Серго расстегнул крючок и верхнюю пуговицу кителя, тяжело откинулся на спинку кресла. Он был бледен. И зная это, умея видеть себя со стороны, с иронией, что доступна лишь широким натурам, подумал: «Самочувствие в соответствии с английской шуткой: если вам за пятьдесят, вы проснулись и у вас ничто не болит, значит, вы умерли». Невесело усмехнулся. Нет, он не роптал, не жаловался, хотя трудно сказать, что у него не болело по утрам. Но врачи говорили, будто в последнее время ему лучше. И раз врачи говорят, так и быть по сему. Ну а если серьезно, чувствовал он себя в самом деле получше. Со времени последнего приступа грудной жабы прошло больше трех месяцев, и — тьфу, тьфу! — сердце вроде не давало знать о себе ноюще-колкой болью. Так что на вопросы товарищей о здоровье он с улыбкой, выдававшей затаенную надежду, отвечал: «Спасибо, дорогой! Некогда себя чувствовать». Однако сейчас он не мог избавиться от гнетущего чувства приближения беды. Бед и невзгод выпало ему немало: никогда не знал он матери — она умерла через шесть недель после его рождения. И до чего ж справедливо говорят мудрецы, что последствия смерти матери сказываются постепенно, как сиденье на камне, — всю жизнь… Потом — смерть отца, чужой дом, учеба на казенный счет по незавидной привилегии круглого сироты. Потом аресты, тюрьма бакинская, тюрьма батумская, тюрьма сухумская и кутаисская, ссылки его — кавказца! — в Сибирь, к полюсу холода, подполье, этапы, нелегальные переходы через границу, каторжная тюрьма Шлиссельбург — три года в ножных кандалах, казни товарищей, отступления и поражения на гражданской войне, недавняя трагическая гибель старшего, любимого брата.

Внушительно грузный, он легко оторвался от кресла, метнулся к окну, словно ему вдруг не хватило воздуха и простора. Ни единого прохожего в проулке, куда обращены оба окна. Как всегда, молчалива и упрекающе строга старинная церковь, залитая светом слева, с площади Ногина. Косицы поземки. Студеная пронизывающая мочь. Ветер безошибочно находит лазейки в громадных иконных рамах, шелестит отклеившейся полоской бумаги. Там, за широкими зеркальными стеклами, страна и земли, народ и народы. Там, в мире, лежащем за индевелым окном, кроме великого множества друзей и сотрудников у него немало врагов. Первый из них — Гитлер. Страна еще не воевала с Гитлером, а он, народный комиссар тяжелой промышленности, уже скрестил свою сталь с его, Гитлера, сталью в Испании. И сталь Гитлера оказалась лучше, крепче — одолевала нашу.

Гитлер… В своей программе-библии говорит:

— Мы, национал-социалисты, сознательно подводим черту под внешней политикой Германии довоенного времени. Мы начинаем там, где Германия кончила 600 лет назад… Мы кладем конец вечному движению германцев на юг и запад Европы и обращаем свой взгляд к землям на Востоке… Мы переходим к политике будущего — к политике территориального завоевания…

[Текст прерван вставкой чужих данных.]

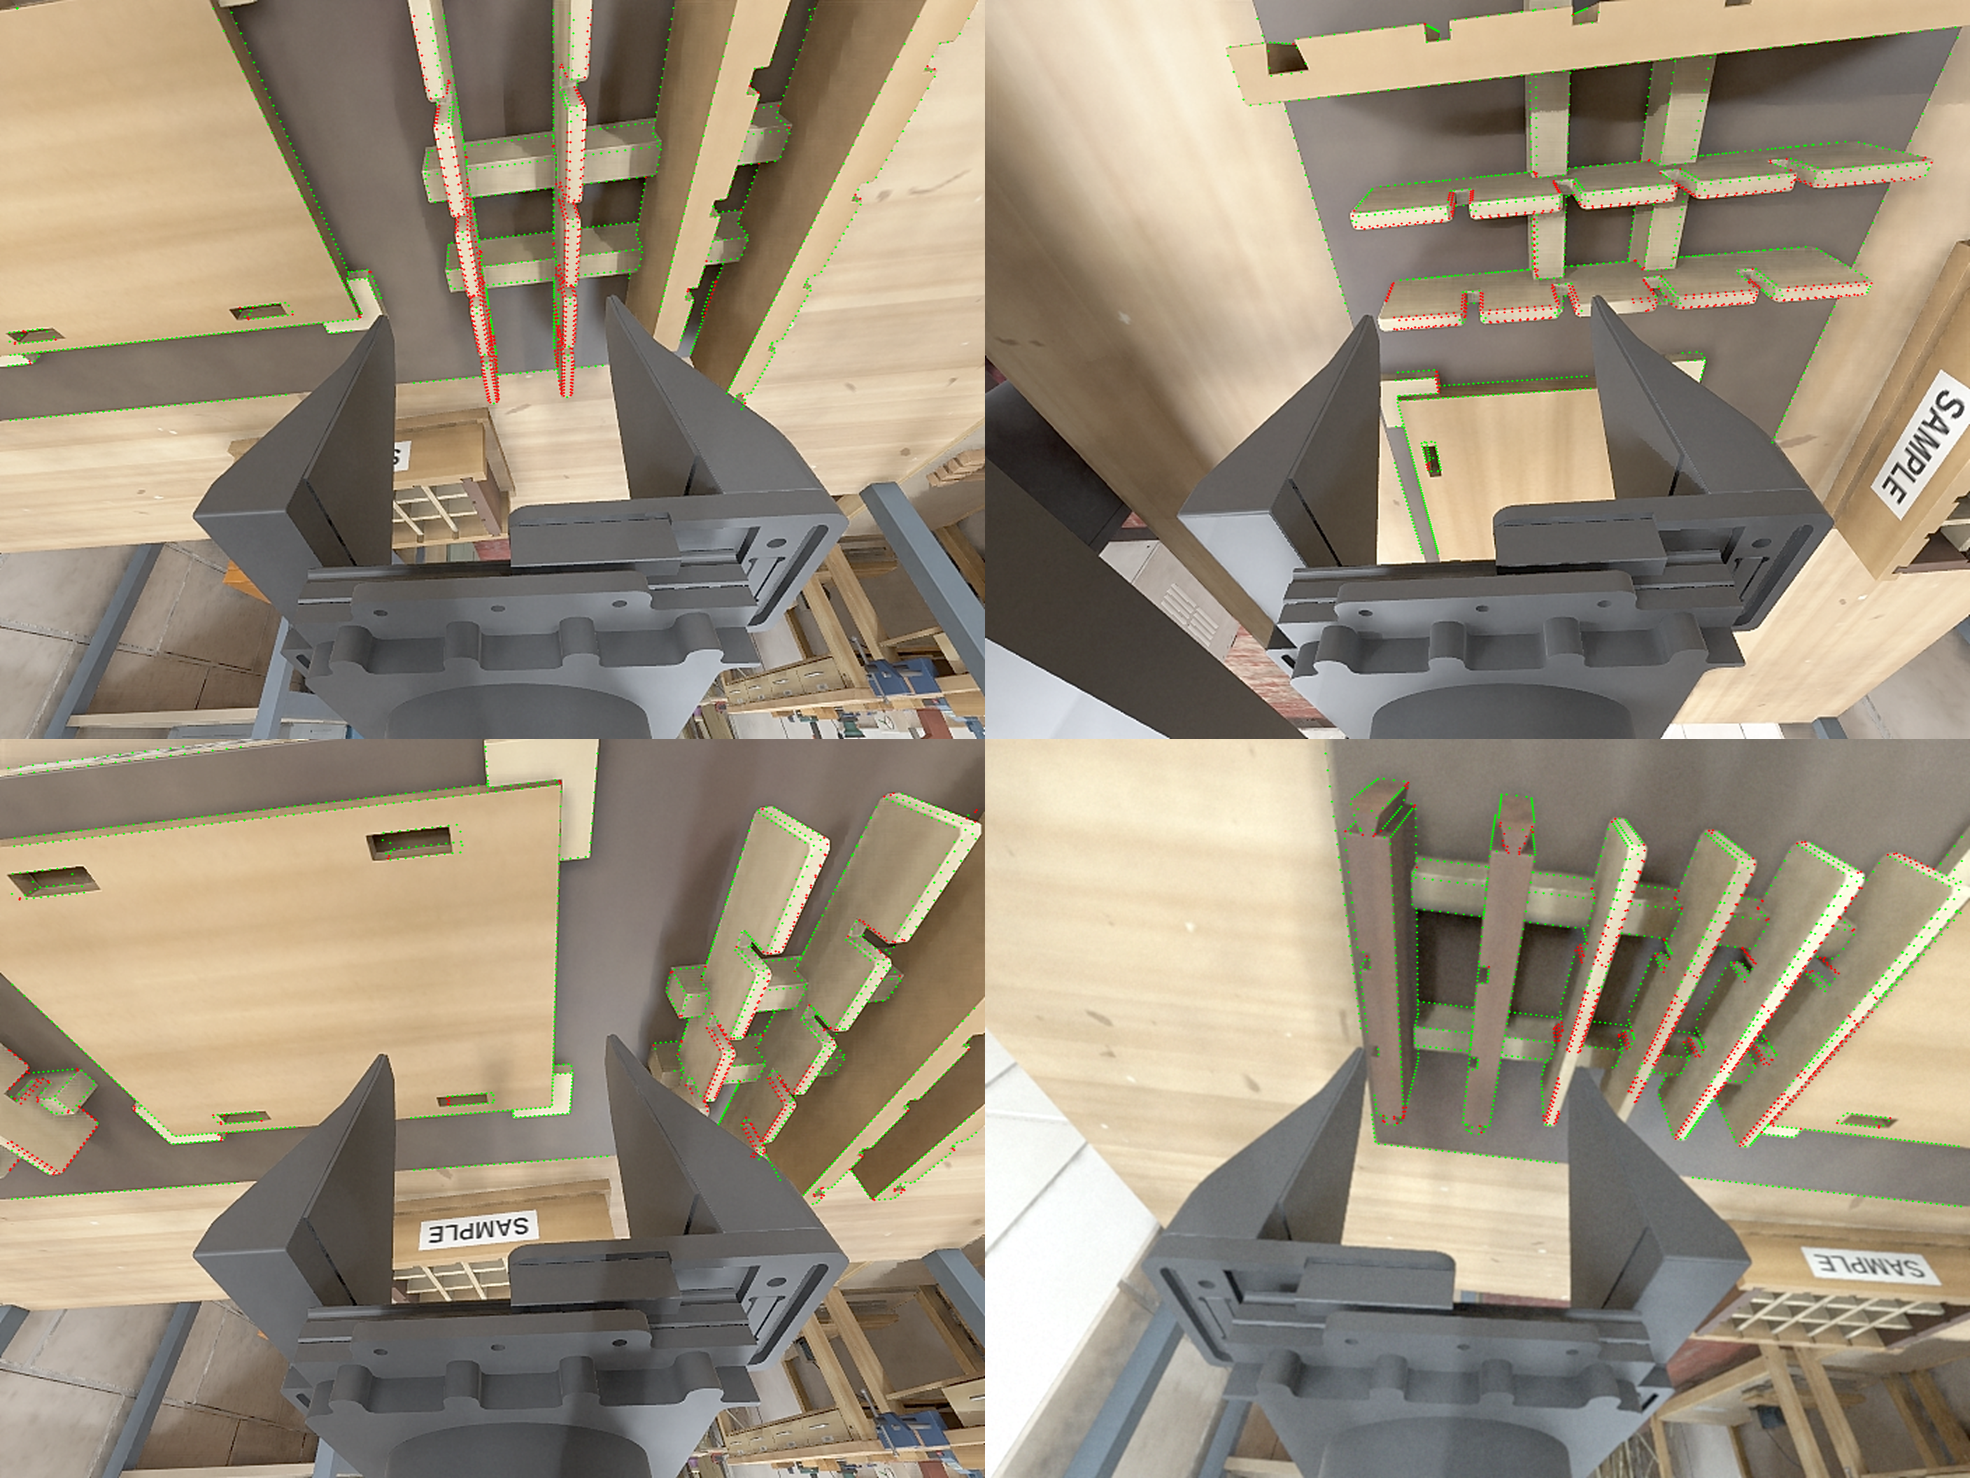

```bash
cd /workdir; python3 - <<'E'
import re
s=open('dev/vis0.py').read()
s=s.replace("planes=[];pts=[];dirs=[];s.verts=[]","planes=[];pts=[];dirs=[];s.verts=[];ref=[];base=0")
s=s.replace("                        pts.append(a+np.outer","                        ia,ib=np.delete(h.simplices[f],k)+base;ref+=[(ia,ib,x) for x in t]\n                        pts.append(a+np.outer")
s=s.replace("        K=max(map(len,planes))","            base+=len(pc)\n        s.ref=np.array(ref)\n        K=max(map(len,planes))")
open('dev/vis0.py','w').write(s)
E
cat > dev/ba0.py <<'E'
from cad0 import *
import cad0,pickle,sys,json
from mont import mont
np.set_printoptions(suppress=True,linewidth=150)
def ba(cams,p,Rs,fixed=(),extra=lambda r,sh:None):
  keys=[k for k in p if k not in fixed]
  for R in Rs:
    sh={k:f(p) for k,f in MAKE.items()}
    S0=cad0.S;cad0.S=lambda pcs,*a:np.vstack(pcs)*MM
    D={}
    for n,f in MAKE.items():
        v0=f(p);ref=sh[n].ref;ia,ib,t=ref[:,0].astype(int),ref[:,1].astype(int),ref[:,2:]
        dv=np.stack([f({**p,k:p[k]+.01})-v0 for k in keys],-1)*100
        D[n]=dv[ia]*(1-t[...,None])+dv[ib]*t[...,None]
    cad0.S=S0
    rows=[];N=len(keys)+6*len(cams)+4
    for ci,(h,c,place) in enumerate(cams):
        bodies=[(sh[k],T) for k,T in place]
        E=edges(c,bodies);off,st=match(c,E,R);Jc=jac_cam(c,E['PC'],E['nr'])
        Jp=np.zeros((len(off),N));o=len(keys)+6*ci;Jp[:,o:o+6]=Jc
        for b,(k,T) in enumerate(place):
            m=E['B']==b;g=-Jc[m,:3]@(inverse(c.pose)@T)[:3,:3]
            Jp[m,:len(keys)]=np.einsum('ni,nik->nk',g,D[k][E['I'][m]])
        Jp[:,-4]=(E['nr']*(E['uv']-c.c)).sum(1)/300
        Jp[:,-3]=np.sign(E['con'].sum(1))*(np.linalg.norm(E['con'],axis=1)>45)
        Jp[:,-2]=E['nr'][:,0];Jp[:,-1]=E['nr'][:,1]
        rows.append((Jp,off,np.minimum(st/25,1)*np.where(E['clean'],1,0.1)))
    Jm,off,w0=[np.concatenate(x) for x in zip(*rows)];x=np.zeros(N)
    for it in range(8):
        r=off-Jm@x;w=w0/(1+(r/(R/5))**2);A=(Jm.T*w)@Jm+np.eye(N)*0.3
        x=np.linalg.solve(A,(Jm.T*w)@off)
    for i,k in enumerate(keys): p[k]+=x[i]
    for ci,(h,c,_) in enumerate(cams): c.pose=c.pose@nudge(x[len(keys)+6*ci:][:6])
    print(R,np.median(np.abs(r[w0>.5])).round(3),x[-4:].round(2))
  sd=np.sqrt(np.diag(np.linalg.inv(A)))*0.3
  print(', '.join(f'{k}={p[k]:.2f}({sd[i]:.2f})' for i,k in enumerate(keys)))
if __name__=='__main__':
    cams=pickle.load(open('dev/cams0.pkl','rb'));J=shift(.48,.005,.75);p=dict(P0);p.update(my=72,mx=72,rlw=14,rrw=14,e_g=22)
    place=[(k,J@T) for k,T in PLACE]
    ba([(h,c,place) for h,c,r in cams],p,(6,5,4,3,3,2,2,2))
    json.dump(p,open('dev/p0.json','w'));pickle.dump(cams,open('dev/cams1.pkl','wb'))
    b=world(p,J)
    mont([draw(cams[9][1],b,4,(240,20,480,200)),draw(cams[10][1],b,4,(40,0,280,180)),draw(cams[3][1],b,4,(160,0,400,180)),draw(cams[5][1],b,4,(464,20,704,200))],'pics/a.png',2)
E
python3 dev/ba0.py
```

Представились улицы Берлина, давно любимые, вот так же заснеженные сейчас, ярко освещенные. Хотя нет — не ярко. По среднеевропейскому времени уже далеко после девяти вечера. И в чем, в чем, а в расточительности немцев не упрекнешь — не станут они вот так палить фонари, как мы, над пустой площадью. Электричества производим меньше, чем надо, а расходуем… Завтра же поставить вопрос бережливости предельно жестко. Погоди, завтра выходной. Ну так послезавтра! На пленуме!